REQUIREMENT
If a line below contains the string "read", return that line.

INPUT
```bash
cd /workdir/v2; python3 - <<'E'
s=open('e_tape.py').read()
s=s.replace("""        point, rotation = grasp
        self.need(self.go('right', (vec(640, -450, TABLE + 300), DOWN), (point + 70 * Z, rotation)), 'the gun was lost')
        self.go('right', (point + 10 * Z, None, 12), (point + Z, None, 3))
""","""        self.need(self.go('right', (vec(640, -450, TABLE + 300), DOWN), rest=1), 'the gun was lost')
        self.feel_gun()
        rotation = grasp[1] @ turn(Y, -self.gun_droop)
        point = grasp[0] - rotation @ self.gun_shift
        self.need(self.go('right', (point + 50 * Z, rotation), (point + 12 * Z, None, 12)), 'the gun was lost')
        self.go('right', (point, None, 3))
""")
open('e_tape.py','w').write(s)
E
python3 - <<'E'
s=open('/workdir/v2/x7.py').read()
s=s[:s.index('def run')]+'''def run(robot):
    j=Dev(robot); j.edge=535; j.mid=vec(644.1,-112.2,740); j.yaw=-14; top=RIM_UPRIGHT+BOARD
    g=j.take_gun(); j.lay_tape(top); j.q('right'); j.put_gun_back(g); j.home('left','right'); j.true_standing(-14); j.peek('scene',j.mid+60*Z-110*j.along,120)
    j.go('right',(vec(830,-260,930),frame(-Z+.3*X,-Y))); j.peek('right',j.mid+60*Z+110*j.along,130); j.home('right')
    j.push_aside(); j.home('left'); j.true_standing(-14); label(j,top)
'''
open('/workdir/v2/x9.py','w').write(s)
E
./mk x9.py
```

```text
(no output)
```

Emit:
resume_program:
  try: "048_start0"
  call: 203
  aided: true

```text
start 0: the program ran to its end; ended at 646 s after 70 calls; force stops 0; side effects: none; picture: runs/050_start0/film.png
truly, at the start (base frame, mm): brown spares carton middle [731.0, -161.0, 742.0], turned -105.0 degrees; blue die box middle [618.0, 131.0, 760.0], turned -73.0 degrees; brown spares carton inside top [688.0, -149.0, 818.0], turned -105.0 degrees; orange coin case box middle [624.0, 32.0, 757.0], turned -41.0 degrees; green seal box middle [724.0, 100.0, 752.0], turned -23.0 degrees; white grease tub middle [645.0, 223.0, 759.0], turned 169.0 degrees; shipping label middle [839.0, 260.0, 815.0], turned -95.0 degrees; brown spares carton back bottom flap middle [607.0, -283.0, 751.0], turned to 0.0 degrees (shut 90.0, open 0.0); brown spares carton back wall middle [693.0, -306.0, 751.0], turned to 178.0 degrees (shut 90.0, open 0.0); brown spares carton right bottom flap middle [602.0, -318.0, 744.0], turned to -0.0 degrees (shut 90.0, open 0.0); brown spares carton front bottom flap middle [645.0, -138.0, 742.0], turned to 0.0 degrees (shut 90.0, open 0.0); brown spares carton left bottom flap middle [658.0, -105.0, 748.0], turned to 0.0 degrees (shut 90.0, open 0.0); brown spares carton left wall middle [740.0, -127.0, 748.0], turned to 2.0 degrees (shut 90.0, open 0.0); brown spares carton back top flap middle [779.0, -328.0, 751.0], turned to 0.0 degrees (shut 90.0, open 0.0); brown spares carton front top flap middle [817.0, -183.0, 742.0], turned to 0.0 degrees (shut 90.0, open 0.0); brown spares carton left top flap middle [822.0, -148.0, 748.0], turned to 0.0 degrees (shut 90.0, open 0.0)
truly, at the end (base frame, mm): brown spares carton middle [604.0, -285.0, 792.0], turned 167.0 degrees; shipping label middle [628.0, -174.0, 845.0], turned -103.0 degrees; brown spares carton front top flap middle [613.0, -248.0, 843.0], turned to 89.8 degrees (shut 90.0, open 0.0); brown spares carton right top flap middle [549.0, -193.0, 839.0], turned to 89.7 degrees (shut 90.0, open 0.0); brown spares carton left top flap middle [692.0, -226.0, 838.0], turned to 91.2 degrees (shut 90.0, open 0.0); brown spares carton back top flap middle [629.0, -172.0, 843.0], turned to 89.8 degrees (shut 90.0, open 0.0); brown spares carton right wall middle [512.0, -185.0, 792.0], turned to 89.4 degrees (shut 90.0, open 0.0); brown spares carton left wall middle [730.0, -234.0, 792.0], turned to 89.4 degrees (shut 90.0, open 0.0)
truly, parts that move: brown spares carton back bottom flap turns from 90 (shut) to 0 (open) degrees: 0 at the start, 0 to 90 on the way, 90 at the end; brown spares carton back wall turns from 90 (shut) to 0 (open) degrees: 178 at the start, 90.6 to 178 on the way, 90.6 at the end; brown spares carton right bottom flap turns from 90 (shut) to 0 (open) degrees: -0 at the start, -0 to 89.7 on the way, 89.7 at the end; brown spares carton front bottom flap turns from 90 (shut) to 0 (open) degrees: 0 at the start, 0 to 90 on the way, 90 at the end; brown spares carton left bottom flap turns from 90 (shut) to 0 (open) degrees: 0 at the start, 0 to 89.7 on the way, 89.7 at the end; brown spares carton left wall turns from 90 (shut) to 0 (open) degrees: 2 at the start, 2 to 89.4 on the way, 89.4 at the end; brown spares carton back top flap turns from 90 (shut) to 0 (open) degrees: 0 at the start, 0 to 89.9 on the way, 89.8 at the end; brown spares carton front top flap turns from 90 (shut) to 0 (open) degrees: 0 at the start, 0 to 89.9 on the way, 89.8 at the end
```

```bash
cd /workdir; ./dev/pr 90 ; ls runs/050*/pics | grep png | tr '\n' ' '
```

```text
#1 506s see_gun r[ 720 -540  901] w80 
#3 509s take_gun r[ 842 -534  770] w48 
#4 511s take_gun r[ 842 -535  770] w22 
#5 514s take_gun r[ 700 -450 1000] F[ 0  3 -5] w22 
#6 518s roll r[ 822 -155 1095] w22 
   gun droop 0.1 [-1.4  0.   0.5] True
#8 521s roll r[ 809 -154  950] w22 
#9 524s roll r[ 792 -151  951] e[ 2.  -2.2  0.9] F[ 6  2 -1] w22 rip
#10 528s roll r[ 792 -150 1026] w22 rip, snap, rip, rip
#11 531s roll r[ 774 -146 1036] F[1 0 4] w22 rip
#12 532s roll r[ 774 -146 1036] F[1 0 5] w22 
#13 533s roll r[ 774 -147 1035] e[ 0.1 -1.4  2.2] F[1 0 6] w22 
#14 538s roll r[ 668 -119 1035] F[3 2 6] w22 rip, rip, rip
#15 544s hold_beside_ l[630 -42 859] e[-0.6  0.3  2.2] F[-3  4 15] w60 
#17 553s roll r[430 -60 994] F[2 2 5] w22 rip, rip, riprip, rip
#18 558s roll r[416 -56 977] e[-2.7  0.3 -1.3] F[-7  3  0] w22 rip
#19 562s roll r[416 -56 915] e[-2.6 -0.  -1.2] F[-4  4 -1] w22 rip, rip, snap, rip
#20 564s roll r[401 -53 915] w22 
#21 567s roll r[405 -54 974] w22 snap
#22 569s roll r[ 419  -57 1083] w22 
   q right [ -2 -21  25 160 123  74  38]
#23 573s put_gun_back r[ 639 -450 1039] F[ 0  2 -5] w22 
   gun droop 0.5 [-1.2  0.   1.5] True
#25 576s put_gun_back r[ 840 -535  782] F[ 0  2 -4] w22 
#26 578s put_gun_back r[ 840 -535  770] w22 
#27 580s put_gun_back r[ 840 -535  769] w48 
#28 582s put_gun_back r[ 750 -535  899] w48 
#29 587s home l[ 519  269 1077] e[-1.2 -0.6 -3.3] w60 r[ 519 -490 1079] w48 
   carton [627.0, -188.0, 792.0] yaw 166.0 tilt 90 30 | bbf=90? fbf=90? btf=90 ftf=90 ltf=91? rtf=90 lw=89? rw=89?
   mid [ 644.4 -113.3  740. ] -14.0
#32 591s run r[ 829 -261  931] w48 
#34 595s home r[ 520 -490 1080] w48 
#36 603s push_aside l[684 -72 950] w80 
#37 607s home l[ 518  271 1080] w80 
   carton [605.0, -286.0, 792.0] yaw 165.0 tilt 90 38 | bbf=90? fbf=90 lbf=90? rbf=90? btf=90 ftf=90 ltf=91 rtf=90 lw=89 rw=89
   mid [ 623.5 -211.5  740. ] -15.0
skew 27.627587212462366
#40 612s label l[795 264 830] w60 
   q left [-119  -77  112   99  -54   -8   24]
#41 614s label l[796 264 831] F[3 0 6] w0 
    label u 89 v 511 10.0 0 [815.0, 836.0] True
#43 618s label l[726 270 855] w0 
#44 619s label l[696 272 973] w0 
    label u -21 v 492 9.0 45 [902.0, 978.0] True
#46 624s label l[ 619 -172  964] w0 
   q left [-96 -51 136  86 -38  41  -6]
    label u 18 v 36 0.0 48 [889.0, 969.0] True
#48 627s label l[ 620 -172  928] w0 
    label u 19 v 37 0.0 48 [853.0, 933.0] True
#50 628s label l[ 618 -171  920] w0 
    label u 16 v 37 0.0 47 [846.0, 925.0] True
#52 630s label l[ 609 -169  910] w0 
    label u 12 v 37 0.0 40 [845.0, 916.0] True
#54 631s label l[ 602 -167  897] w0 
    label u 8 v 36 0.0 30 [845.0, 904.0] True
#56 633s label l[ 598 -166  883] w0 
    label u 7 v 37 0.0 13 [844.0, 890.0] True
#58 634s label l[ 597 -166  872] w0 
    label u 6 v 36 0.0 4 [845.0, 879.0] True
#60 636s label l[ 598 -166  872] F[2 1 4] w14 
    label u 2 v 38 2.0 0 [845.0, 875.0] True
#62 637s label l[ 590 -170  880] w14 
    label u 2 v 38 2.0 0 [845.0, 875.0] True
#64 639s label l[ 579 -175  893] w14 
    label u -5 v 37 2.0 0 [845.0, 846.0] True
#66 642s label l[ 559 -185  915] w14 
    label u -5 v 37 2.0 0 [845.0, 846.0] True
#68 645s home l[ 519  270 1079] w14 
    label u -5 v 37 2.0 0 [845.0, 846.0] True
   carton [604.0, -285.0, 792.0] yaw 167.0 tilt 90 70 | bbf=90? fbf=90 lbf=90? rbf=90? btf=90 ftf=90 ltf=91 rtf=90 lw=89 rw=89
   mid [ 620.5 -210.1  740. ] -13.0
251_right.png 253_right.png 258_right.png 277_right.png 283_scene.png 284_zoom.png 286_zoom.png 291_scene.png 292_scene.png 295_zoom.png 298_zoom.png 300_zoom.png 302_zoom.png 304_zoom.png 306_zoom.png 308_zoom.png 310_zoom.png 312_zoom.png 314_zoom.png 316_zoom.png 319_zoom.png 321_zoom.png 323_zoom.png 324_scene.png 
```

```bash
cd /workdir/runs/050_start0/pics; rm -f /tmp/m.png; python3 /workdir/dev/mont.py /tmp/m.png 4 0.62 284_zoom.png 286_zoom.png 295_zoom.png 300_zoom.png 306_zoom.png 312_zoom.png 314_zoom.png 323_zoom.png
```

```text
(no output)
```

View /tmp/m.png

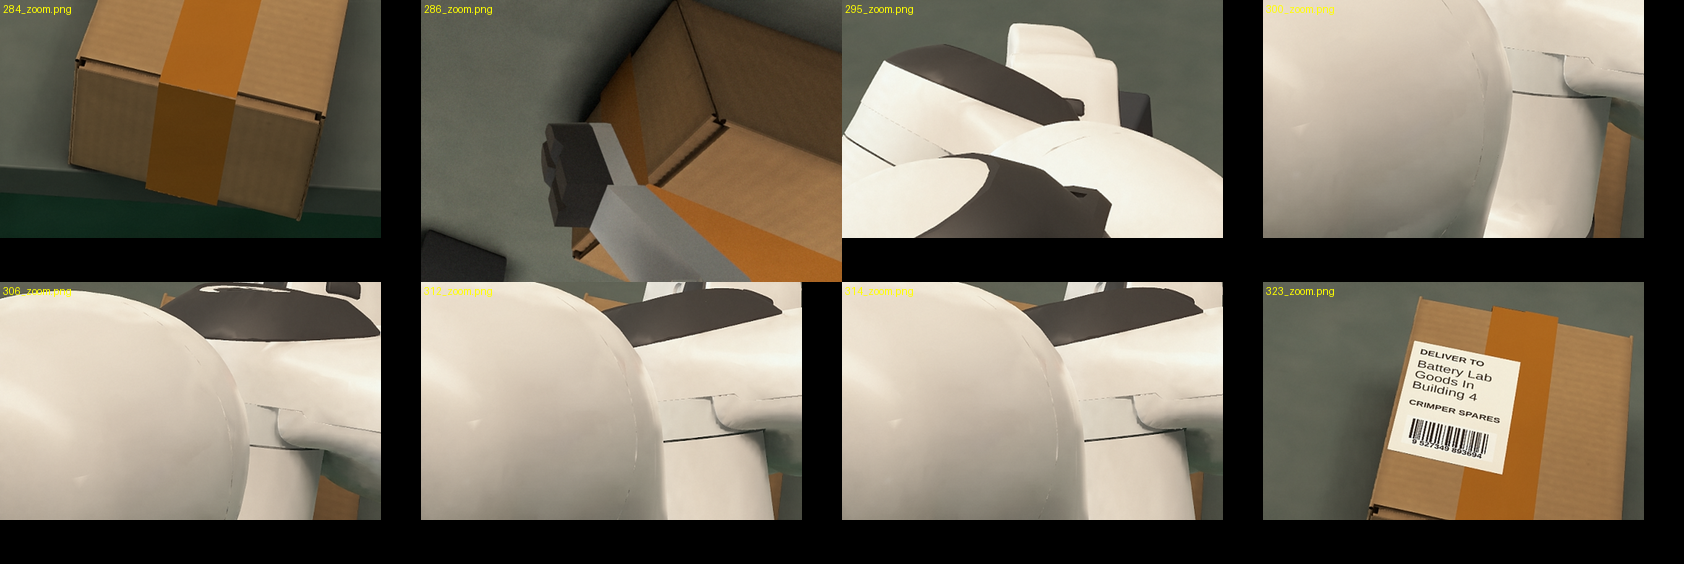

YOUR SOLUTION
s=open('e_tape.py').read()
s=open('/workdir/v2/x7.py').read()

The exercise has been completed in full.